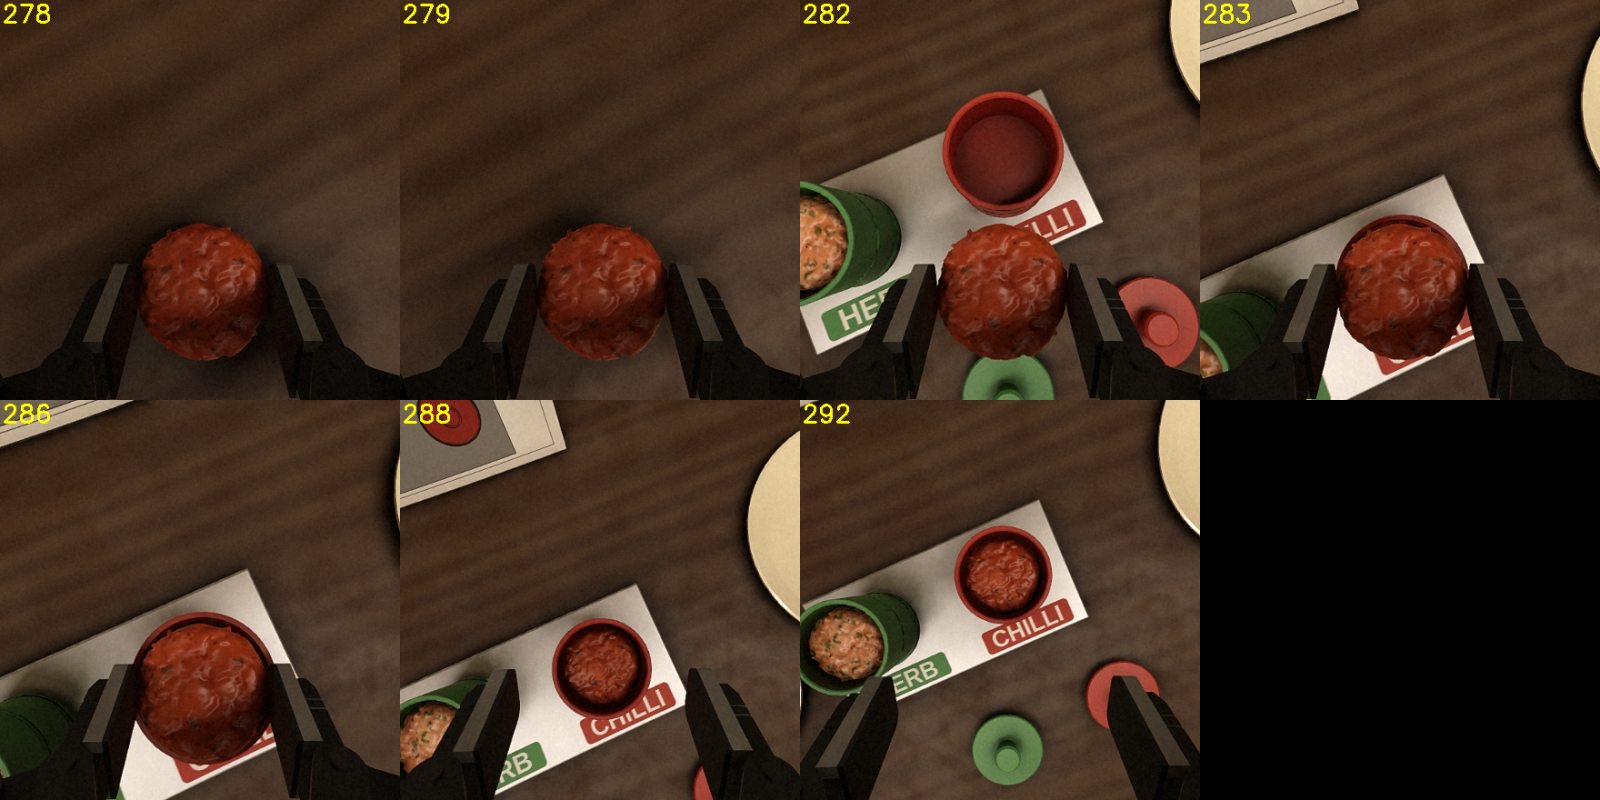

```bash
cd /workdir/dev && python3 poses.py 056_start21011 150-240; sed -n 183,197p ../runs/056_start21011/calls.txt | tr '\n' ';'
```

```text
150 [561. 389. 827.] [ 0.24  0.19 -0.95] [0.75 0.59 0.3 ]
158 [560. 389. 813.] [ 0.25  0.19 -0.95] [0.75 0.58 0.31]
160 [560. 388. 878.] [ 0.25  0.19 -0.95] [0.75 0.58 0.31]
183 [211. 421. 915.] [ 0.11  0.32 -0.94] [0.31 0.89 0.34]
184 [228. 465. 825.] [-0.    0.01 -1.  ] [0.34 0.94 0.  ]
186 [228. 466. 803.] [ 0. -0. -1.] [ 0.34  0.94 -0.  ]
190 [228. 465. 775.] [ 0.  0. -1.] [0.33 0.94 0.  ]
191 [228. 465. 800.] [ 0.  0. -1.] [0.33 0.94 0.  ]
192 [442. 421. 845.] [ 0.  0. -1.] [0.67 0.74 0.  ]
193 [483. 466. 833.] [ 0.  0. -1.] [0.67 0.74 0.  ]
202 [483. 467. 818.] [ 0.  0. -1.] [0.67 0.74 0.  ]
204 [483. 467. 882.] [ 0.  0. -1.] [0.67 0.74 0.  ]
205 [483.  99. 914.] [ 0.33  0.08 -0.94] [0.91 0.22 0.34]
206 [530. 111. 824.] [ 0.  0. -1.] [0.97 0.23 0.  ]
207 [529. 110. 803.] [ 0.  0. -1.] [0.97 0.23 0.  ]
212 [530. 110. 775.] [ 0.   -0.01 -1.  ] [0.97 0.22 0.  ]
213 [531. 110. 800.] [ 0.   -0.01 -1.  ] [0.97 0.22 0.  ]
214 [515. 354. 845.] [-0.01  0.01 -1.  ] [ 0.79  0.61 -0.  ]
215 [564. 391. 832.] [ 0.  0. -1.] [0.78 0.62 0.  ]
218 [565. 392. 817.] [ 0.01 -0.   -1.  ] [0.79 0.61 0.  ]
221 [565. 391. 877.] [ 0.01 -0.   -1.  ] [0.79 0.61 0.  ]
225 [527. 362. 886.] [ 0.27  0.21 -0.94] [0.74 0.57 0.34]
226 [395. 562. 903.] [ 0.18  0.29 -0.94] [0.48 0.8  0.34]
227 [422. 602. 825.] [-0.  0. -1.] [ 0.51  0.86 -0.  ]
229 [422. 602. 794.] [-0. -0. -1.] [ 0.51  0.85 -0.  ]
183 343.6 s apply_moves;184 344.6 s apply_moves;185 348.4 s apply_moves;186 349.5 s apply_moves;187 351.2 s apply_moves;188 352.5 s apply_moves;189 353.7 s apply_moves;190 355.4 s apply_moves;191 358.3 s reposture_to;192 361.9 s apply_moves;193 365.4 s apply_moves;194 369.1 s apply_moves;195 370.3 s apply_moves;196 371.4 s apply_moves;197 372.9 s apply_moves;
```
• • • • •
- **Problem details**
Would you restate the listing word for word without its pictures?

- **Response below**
```bash
cd /workdir/dev && python3 poses.py 056_start21011 150-240; sed -n 183,197p ../runs/056_start21011/calls.txt | tr '\n' ';'
```

```text
150 [561. 389. 827.] [ 0.24  0.19 -0.95] [0.75 0.59 0.3 ]
158 [560. 389. 813.] [ 0.25  0.19 -0.95] [0.75 0.58 0.31]
160 [560. 388. 878.] [ 0.25  0.19 -0.95] [0.75 0.58 0.31]
183 [211. 421. 915.] [ 0.11  0.32 -0.94] [0.31 0.89 0.34]
184 [228. 465. 825.] [-0.    0.01 -1.  ] [0.34 0.94 0.  ]
186 [228. 466. 803.] [ 0. -0. -1.] [ 0.34  0.94 -0.  ]
190 [228. 465. 775.] [ 0.  0. -1.] [0.33 0.94 0.  ]
191 [228. 465. 800.] [ 0.  0. -1.] [0.33 0.94 0.  ]
192 [442. 421. 845.] [ 0.  0. -1.] [0.67 0.74 0.  ]
193 [483. 466. 833.] [ 0.  0. -1.] [0.67 0.74 0.  ]
202 [483. 467. 818.] [ 0.  0. -1.] [0.67 0.74 0.  ]
204 [483. 467. 882.] [ 0.  0. -1.] [0.67 0.74 0.  ]
205 [483.  99. 914.] [ 0.33  0.08 -0.94] [0.91 0.22 0.34]
206 [530. 111. 824.] [ 0.  0. -1.] [0.97 0.23 0.  ]
207 [529. 110. 803.] [ 0.  0. -1.] [0.97 0.23 0.  ]
212 [530. 110. 775.] [ 0.   -0.01 -1.  ] [0.97 0.22 0.  ]
213 [531. 110. 800.] [ 0.   -0.01 -1.  ] [0.97 0.22 0.  ]
214 [515. 354. 845.] [-0.01  0.01 -1.  ] [ 0.79  0.61 -0.  ]
215 [564. 391. 832.] [ 0.  0. -1.] [0.78 0.62 0.  ]
218 [565. 392. 817.] [ 0.01 -0.   -1.  ] [0.79 0.61 0.  ]
221 [565. 391. 877.] [ 0.01 -0.   -1.  ] [0.79 0.61 0.  ]
225 [527. 362. 886.] [ 0.27  0.21 -0.94] [0.74 0.57 0.34]
226 [395. 562. 903.] [ 0.18  0.29 -0.94] [0.48 0.8  0.34]
227 [422. 602. 825.] [-0.  0. -1.] [ 0.51  0.86 -0.  ]
229 [422. 602. 794.] [-0. -0. -1.] [ 0.51  0.85 -0.  ]
183 343.6 s apply_moves;184 344.6 s apply_moves;185 348.4 s apply_moves;186 349.5 s apply_moves;187 351.2 s apply_moves;188 352.5 s apply_moves;189 353.7 s apply_moves;190 355.4 s apply_moves;191 358.3 s reposture_to;192 361.9 s apply_moves;193 365.4 s apply_moves;194 369.1 s apply_moves;195 370.3 s apply_moves;196 371.4 s apply_moves;197 372.9 s apply_moves;
```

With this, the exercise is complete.